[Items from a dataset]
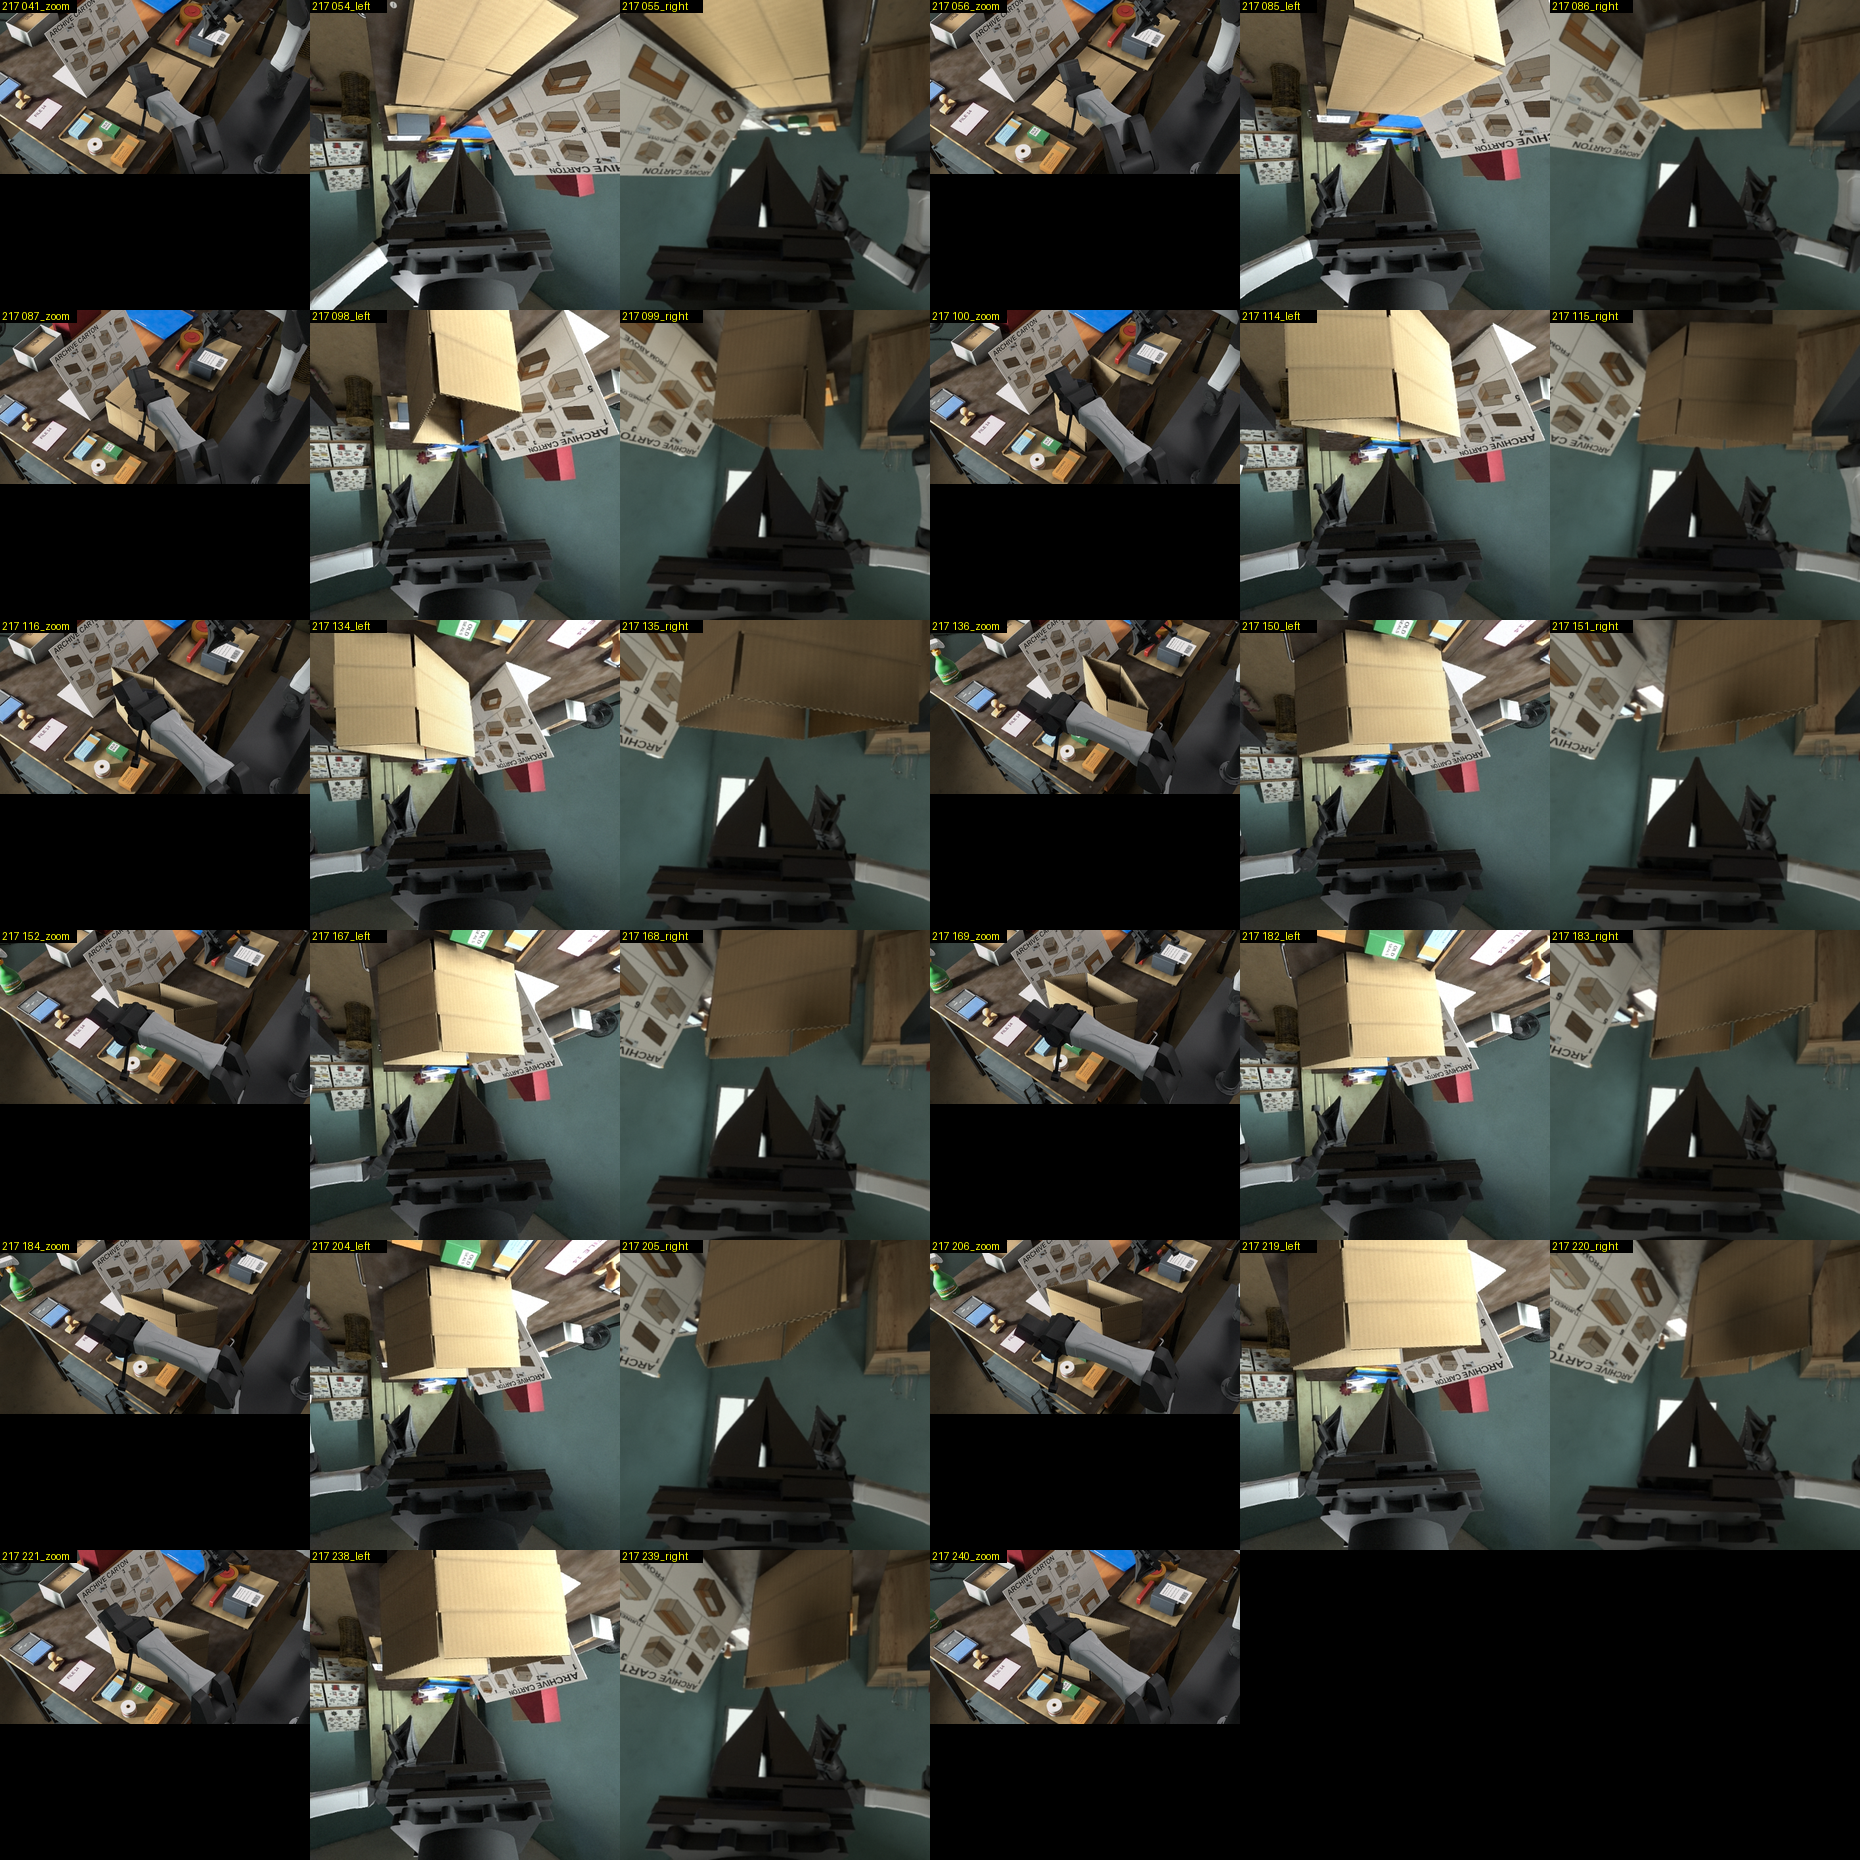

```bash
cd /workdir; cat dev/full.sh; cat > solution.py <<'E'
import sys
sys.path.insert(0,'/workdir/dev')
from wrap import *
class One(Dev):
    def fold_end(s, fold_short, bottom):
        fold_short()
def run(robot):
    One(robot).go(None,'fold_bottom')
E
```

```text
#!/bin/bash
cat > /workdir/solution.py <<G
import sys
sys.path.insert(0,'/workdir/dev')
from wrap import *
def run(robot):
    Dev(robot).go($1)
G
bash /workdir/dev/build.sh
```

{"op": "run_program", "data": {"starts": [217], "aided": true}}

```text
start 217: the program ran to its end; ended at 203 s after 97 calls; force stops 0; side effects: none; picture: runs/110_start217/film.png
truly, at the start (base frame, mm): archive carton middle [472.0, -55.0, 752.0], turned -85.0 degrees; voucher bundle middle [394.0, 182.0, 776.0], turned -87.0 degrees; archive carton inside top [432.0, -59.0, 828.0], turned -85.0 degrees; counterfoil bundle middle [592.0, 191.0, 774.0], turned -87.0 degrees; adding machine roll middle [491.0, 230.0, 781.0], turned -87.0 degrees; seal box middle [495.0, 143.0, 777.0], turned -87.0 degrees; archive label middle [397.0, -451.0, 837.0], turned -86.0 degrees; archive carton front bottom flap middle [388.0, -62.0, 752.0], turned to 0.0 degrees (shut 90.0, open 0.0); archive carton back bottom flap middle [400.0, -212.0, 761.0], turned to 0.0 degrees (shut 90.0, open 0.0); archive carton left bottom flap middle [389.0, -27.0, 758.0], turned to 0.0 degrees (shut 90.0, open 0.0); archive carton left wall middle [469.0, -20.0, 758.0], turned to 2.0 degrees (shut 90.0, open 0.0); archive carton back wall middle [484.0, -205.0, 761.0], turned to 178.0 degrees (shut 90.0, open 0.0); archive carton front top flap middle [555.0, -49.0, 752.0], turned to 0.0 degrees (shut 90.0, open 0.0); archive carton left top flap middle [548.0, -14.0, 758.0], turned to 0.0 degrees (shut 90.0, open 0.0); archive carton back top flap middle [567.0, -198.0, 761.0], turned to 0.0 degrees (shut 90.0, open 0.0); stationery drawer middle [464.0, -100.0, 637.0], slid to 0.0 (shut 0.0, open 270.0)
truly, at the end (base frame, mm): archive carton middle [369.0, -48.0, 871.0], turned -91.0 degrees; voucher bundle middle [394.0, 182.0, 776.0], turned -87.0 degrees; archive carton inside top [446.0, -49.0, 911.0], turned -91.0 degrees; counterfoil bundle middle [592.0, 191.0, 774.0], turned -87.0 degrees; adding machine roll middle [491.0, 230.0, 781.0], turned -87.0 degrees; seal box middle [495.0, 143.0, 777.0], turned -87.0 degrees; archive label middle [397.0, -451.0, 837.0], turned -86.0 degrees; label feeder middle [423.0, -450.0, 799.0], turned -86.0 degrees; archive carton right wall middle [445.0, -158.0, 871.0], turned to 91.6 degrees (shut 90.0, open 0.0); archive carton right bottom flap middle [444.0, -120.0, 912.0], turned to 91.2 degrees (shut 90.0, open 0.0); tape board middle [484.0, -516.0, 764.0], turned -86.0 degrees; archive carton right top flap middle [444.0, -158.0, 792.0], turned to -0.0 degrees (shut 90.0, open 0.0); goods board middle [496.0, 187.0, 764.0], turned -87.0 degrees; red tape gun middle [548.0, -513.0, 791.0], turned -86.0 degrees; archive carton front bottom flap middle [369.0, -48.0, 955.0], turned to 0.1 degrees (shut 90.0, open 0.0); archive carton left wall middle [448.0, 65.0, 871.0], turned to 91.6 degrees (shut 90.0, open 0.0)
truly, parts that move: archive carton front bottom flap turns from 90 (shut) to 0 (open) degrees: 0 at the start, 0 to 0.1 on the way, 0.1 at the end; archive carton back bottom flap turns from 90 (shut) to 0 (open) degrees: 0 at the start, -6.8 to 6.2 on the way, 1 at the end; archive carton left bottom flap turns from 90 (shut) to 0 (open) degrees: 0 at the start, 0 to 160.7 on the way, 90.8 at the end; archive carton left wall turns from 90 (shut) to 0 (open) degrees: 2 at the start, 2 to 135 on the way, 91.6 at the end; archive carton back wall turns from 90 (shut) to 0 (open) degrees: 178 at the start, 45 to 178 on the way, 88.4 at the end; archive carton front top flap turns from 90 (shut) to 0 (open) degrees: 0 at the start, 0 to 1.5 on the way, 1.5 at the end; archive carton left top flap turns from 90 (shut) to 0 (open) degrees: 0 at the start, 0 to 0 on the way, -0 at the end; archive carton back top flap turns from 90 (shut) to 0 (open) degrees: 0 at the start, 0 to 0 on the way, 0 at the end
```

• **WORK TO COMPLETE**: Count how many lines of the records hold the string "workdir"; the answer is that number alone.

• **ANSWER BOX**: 5